As previously noted [3], the clinical picture of mifepristone liver injury is almost identical to cholestasis caused by anabolic/androgenic steroids with respect to latency, biochemical pattern of liver injury and histology. Duration of cholestasis observed in the 3 cases of mifepristone liver injury is also similar to the protracted course in anabolic/androgenic steroids [11,12,13,14,15] Endothelialitis is typically associated with liver allograft rejection, immune checkpoint inhibitor mediated injuries, viral hepatitis, COVID-19 infection, and radiation hepatitis [16, 17]. However, anabolic steroid use has been traditionally associated with the complication of peliosis hepatis, a condition in which the endothelial lining of the sinusoids is lost and large blood-filled lakes form masses within the hepatic parenchyma [18]. The observation of endothelialitis in our patient may provide a mechanistic link between mifepristone, or anabolic steroids in general, and the development of vascular complications such as peliosis.

Conclusion

In summary, we report the third case of cholestatic liver injury associated with mifepristone prescribed for the management of Cushing syndrome.
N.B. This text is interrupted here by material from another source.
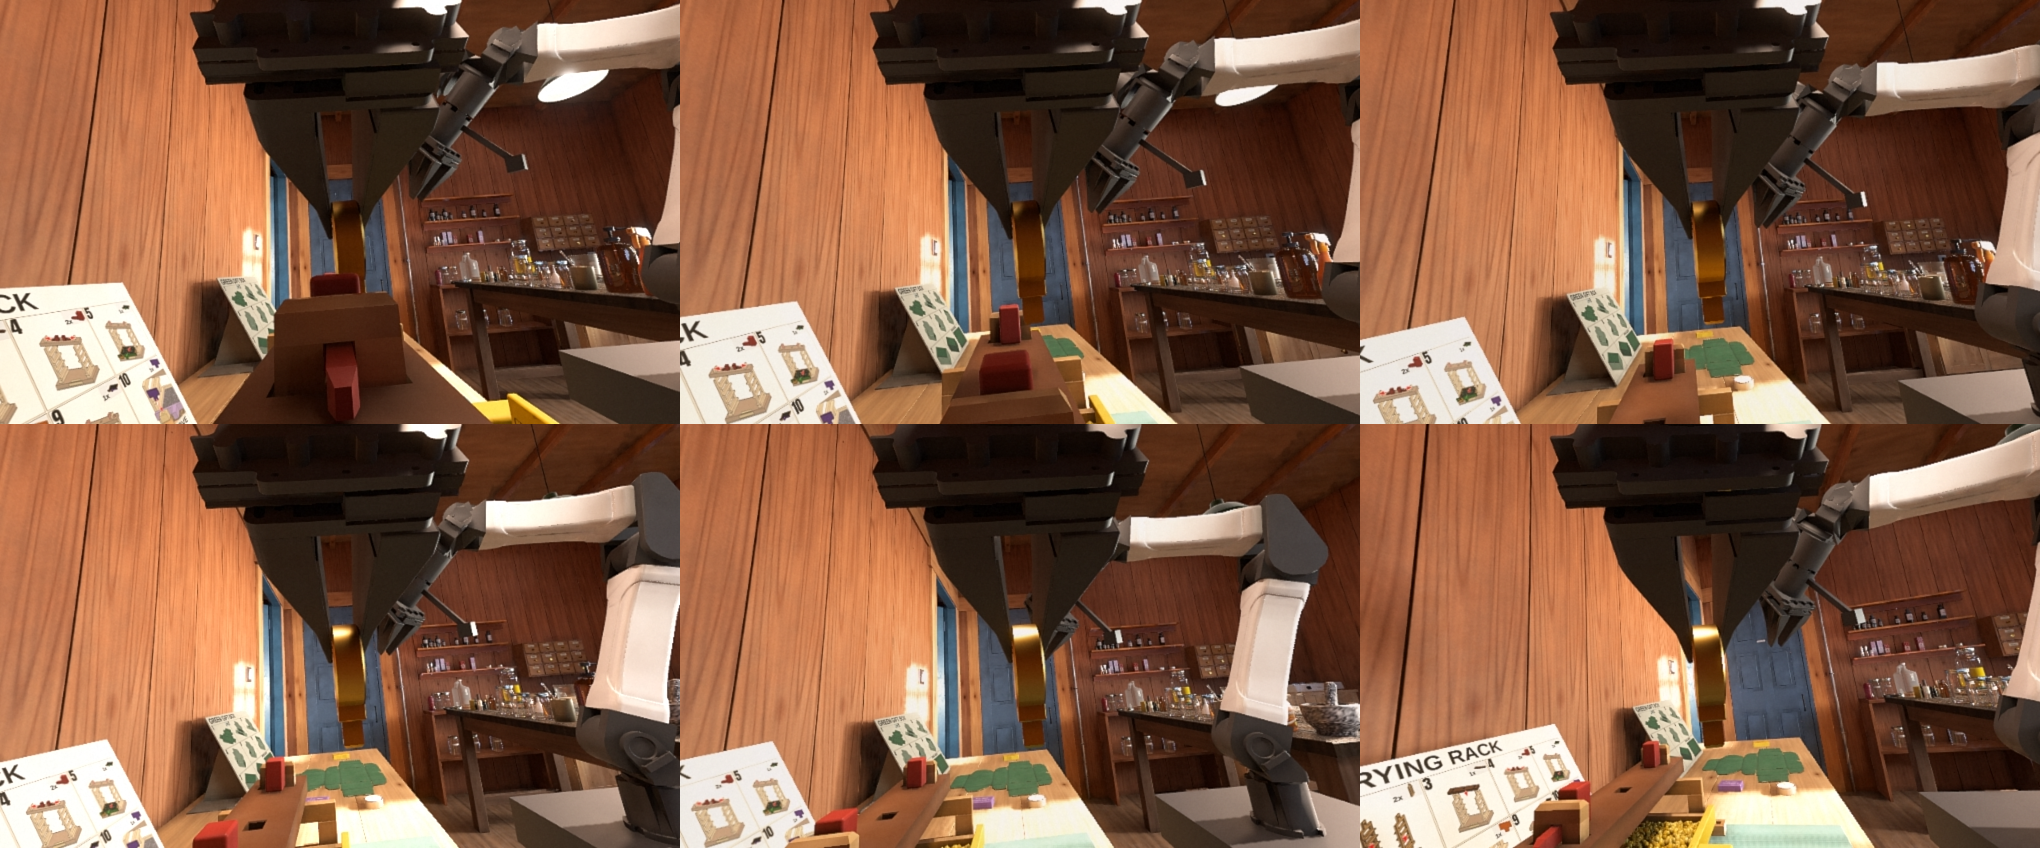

This case and the 2 other reported cases share similar characteristics; 90-day latency, deep jaundice, and a protracted recovery. Additional cases of mifepristone cases have been reported in the FDA MedWatch database. Mifepristone shares a similar chemical structure as synthetic anabolic/androgenic steroids and there are many similarities in the clinical presentation of liver injury. The observation of endothelialitis on the liver biopsy of our patient may provide a mechanistic link between mifepristone, or anabolic steroids in general, and the development of vascular complications such as peliosis.